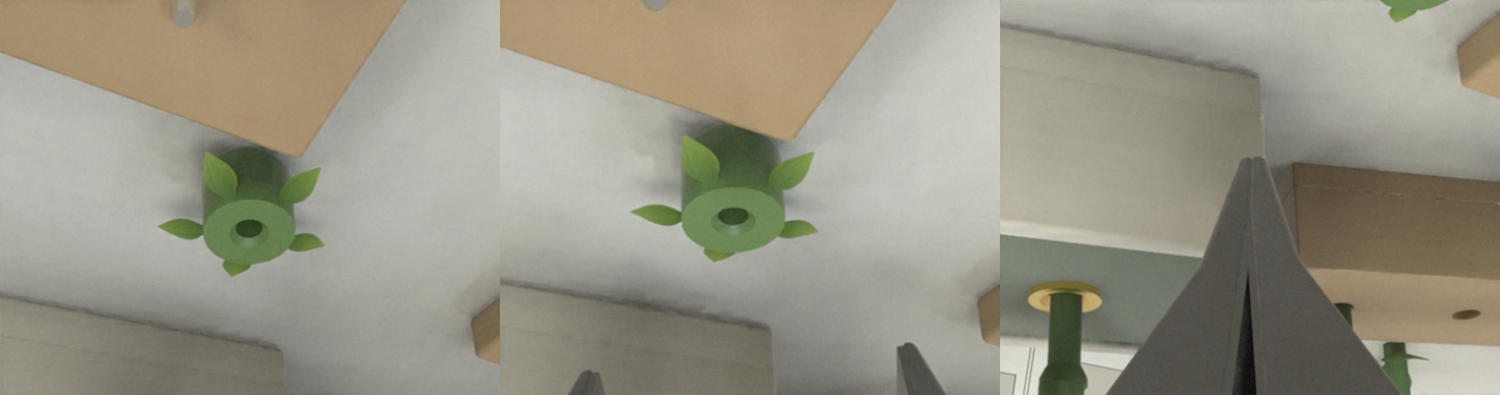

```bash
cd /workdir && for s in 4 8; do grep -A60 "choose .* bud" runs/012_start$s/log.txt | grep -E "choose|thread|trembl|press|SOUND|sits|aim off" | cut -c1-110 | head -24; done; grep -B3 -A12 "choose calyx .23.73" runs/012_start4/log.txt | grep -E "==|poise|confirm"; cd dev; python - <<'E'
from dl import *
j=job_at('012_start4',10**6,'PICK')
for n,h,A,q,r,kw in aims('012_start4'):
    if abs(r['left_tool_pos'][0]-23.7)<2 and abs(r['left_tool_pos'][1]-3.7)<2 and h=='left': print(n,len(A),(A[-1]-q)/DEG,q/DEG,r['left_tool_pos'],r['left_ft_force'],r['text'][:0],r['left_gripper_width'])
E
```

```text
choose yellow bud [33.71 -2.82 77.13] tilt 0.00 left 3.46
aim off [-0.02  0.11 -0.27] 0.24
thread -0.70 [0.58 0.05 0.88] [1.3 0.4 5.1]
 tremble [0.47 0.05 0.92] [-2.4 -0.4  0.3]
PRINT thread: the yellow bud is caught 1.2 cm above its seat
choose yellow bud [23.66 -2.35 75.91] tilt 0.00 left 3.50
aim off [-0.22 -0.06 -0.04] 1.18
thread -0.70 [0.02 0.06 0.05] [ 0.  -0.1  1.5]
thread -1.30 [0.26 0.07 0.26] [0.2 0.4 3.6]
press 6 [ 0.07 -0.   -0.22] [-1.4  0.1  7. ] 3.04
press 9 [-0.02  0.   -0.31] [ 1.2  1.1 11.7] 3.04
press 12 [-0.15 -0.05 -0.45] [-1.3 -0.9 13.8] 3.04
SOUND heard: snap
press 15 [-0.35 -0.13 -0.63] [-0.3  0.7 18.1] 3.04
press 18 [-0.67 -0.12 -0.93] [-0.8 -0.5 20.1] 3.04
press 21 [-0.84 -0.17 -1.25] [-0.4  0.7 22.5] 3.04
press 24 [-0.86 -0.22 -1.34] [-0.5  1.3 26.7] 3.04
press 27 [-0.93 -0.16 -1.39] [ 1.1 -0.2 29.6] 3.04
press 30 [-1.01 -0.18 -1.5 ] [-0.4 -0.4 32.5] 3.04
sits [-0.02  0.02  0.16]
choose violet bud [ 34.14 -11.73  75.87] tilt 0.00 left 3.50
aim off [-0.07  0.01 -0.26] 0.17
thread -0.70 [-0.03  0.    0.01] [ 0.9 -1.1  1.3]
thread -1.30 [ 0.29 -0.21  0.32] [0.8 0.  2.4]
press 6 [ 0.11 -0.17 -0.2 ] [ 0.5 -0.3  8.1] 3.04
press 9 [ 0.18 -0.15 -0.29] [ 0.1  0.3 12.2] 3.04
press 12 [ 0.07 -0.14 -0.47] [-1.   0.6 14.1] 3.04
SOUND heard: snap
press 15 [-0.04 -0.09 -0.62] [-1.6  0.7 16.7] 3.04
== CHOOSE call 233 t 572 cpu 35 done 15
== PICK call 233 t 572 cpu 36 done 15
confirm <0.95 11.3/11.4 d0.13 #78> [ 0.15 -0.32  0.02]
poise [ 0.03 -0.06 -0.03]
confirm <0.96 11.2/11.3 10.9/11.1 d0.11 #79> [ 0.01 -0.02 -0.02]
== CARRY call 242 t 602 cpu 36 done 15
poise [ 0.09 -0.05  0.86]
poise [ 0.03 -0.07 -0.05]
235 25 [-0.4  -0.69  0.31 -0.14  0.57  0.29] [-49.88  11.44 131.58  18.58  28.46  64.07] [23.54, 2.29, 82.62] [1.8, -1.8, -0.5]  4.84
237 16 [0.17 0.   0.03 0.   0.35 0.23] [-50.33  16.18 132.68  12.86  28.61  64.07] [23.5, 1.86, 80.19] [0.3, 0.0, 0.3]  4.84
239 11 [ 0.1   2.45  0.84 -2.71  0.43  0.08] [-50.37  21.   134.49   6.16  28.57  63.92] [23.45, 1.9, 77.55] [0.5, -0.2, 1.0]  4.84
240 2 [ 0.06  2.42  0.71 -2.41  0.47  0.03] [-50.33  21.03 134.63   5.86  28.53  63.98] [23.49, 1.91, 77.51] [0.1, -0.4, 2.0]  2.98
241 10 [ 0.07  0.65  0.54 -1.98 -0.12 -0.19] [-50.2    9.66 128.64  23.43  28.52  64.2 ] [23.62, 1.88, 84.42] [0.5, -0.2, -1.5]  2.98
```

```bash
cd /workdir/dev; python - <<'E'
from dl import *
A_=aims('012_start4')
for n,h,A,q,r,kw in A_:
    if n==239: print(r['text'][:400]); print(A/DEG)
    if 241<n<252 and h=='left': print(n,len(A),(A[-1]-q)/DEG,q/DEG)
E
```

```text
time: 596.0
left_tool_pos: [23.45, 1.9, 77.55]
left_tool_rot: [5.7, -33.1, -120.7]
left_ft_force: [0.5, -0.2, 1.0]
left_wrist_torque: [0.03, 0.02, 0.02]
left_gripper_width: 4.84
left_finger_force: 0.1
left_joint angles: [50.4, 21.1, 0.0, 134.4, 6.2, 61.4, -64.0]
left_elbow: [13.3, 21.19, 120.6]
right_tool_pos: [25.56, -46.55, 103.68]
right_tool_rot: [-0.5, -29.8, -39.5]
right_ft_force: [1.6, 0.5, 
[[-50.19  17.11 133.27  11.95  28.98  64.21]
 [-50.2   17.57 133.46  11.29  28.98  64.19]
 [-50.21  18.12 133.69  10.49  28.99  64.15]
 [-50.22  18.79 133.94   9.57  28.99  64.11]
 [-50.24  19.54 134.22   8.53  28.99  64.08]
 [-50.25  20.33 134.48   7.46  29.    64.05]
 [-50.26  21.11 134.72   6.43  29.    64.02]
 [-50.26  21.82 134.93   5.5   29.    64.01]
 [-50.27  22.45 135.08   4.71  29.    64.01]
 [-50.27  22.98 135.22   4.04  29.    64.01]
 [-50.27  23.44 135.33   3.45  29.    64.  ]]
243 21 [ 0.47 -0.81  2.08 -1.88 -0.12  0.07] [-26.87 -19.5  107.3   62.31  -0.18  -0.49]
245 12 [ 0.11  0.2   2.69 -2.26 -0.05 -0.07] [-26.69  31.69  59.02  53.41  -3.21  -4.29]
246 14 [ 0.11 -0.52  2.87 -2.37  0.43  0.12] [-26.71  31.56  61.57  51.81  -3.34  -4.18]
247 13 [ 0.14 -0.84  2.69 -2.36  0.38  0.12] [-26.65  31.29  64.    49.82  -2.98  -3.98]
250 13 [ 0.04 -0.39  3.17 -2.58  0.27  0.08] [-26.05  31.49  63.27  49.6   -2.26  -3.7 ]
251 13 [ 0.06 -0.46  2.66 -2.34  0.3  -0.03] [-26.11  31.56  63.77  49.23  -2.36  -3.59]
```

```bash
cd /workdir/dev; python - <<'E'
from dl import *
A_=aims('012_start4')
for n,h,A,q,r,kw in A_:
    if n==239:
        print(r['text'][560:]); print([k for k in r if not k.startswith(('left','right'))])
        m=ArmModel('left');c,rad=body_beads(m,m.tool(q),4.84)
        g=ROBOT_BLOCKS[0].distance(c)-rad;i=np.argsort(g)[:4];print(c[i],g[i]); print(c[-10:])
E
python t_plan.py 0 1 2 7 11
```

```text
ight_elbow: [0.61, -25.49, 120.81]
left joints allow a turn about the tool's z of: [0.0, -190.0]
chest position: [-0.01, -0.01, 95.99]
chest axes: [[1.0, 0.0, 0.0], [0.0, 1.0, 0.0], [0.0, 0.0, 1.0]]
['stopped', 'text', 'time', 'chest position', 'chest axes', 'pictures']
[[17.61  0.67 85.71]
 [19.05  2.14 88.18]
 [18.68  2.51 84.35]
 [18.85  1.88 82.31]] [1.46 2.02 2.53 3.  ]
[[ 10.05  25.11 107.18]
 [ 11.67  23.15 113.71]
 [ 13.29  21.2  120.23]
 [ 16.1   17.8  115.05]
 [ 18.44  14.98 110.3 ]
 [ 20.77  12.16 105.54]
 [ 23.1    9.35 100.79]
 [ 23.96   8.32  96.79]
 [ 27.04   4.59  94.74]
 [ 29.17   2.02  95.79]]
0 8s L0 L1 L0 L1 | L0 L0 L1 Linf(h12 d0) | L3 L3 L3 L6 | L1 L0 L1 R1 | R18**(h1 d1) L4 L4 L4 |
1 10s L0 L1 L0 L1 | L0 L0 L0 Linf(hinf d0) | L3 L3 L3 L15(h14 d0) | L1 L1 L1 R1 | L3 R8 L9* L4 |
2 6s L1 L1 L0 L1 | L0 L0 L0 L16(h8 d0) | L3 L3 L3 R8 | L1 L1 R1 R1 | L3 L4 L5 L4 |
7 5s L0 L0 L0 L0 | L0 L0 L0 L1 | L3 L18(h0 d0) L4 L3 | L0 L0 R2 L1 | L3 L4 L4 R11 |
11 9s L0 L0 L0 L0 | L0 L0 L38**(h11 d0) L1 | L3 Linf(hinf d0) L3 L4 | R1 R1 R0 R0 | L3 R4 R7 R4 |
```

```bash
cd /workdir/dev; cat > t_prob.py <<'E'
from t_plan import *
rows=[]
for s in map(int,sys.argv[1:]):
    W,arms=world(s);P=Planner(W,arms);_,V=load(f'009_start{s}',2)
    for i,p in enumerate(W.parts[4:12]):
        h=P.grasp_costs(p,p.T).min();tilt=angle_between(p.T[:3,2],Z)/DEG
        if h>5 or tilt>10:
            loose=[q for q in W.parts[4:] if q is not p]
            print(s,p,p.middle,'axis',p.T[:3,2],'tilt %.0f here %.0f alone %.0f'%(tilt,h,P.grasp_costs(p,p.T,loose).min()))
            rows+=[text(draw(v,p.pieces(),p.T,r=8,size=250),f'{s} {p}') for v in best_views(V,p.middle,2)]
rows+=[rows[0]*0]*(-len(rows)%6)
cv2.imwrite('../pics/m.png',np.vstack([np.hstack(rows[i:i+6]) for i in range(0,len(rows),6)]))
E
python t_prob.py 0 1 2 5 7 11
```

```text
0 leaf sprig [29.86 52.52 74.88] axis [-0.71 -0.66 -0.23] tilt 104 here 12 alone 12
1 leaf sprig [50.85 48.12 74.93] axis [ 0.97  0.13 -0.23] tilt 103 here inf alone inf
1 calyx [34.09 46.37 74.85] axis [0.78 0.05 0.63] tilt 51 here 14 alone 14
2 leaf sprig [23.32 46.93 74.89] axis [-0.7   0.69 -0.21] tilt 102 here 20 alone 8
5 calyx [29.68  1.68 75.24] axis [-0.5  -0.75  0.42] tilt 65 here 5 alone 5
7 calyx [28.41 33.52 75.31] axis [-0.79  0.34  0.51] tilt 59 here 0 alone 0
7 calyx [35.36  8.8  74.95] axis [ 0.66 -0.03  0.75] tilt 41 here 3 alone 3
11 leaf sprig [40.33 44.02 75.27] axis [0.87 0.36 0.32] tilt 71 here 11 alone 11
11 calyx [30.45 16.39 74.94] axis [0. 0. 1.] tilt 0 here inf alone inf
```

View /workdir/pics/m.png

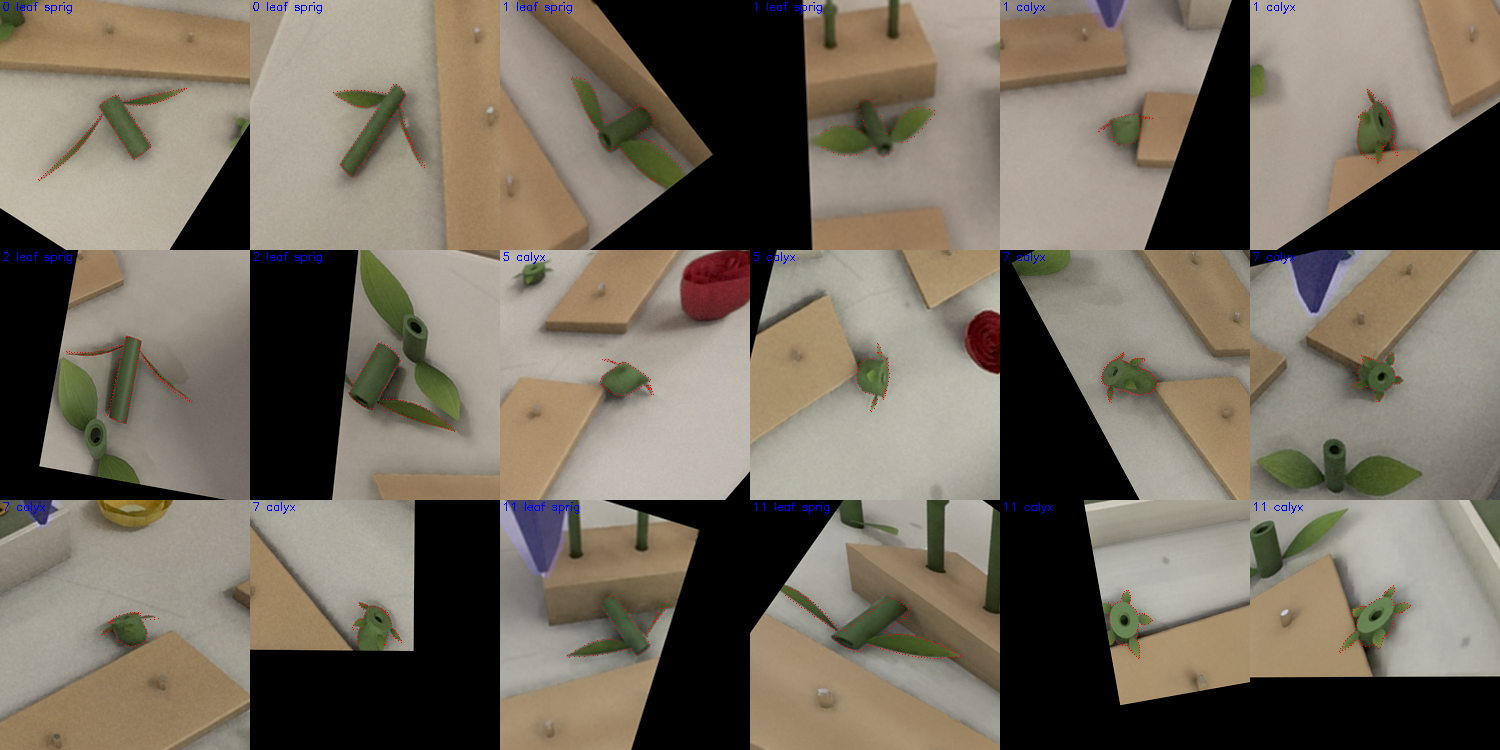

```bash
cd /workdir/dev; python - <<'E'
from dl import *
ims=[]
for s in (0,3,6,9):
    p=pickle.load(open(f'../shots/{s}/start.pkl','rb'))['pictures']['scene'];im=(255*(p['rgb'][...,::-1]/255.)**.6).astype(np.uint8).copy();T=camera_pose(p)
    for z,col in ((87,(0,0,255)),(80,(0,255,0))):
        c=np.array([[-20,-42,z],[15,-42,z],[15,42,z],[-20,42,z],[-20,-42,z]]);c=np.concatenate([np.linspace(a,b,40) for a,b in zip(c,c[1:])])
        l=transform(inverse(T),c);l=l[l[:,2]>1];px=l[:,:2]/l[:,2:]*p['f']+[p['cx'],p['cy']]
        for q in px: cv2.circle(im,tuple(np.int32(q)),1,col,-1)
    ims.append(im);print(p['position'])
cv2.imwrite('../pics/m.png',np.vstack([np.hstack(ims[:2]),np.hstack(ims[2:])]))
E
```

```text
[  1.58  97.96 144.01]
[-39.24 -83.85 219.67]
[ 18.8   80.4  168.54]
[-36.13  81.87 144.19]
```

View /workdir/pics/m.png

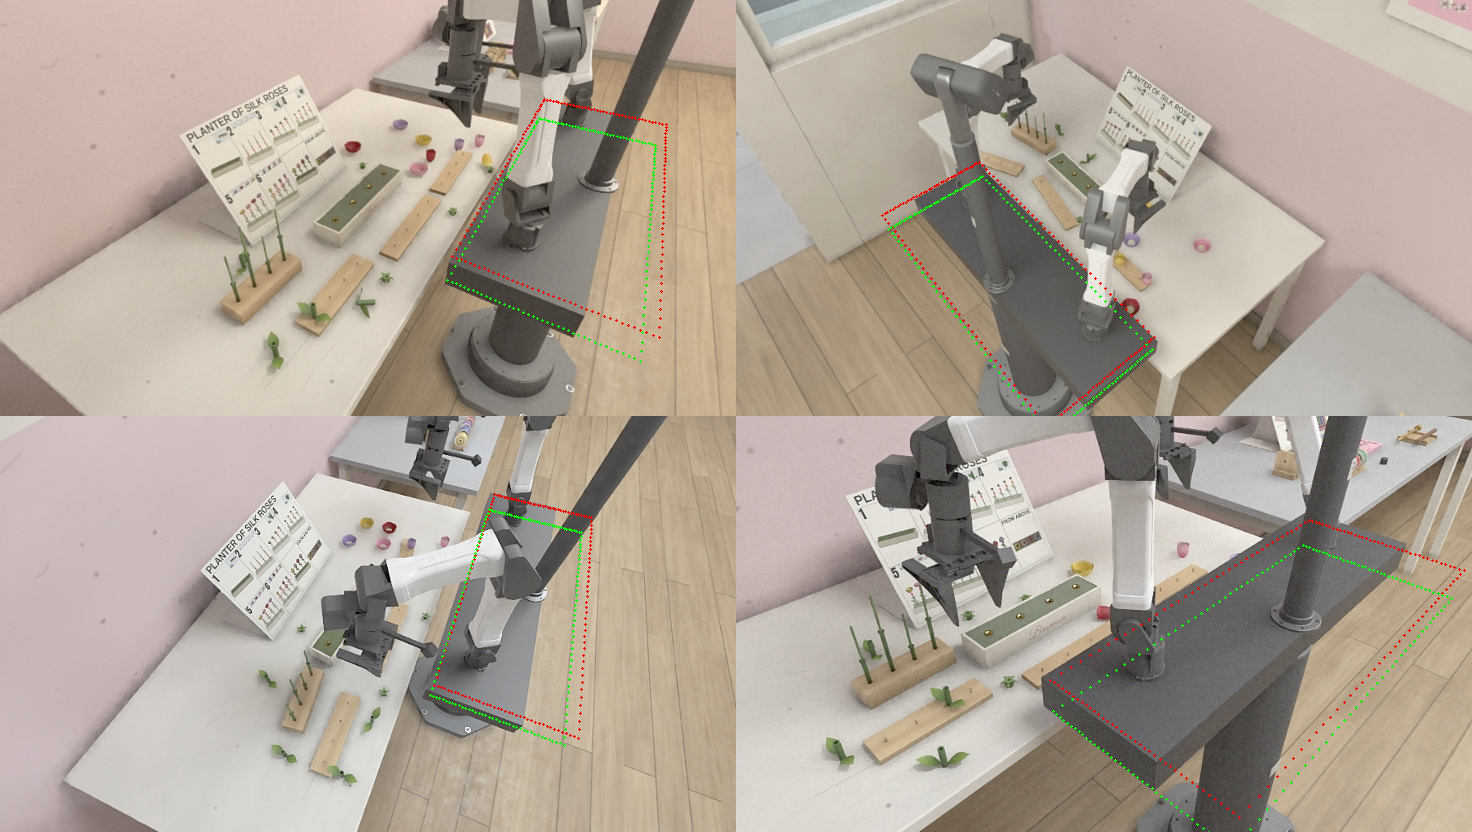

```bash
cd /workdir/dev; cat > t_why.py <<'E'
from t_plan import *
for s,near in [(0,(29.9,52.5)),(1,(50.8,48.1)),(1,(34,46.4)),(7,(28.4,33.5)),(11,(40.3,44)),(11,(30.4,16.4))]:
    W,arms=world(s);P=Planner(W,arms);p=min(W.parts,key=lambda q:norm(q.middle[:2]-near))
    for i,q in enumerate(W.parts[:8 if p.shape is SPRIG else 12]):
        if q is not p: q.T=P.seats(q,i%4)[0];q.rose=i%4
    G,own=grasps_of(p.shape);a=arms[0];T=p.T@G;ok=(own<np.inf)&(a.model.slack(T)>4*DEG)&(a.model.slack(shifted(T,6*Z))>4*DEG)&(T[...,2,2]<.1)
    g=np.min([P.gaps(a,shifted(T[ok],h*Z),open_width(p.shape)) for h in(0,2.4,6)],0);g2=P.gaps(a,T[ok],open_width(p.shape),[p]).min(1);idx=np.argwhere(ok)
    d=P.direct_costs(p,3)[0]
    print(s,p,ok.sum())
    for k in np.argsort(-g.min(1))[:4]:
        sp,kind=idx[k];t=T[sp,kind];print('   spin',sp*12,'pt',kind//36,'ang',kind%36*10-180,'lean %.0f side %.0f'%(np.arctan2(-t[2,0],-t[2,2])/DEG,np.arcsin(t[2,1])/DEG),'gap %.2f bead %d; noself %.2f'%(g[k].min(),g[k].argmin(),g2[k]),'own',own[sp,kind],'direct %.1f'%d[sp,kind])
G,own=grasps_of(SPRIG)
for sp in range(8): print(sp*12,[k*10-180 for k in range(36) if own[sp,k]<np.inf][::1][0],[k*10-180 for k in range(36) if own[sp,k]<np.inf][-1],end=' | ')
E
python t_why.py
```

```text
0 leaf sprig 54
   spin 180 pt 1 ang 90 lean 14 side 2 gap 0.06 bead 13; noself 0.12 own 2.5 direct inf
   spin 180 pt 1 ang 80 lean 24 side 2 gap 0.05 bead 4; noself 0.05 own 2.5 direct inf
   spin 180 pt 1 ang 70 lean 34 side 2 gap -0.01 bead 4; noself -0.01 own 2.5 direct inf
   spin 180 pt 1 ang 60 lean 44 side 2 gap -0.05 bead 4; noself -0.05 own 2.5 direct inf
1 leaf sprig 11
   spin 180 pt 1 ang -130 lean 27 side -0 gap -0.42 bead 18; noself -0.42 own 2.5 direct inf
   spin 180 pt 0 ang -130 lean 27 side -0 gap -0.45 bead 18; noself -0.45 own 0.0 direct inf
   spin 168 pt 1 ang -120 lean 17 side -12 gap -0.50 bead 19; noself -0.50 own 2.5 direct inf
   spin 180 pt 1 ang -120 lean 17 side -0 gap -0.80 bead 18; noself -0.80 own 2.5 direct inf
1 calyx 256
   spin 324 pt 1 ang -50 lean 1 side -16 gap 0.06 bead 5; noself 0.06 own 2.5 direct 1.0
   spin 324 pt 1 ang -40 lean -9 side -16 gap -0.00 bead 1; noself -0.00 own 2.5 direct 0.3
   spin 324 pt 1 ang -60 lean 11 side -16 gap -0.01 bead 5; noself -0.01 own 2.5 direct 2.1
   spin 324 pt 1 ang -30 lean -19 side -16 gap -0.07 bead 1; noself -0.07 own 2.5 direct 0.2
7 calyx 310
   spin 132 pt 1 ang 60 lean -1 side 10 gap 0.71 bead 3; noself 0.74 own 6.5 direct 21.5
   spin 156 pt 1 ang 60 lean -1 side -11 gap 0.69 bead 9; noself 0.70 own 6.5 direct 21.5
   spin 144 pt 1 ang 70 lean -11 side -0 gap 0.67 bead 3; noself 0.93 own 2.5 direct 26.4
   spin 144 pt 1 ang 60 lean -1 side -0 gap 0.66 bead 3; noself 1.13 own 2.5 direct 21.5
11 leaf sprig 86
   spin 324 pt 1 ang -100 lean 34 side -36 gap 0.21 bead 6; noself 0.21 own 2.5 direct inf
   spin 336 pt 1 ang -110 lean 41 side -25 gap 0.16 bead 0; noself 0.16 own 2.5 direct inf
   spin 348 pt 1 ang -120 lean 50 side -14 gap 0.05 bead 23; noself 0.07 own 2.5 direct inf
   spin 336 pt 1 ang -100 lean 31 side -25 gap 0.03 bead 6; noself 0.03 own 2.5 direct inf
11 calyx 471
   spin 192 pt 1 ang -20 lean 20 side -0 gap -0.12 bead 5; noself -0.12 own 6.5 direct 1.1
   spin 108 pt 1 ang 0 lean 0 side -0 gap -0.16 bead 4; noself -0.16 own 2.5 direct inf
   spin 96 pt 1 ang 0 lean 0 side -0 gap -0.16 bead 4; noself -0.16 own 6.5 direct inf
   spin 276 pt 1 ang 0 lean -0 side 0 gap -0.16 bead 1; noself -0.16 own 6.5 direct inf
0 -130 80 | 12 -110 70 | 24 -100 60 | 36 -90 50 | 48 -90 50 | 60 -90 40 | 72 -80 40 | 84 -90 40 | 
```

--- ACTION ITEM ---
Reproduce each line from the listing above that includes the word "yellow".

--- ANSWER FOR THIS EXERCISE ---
choose yellow bud [33.71 -2.82 77.13] tilt 0.00 left 3.46
PRINT thread: the yellow bud is caught 1.2 cm above its seat
choose yellow bud [23.66 -2.35 75.91] tilt 0.00 left 3.50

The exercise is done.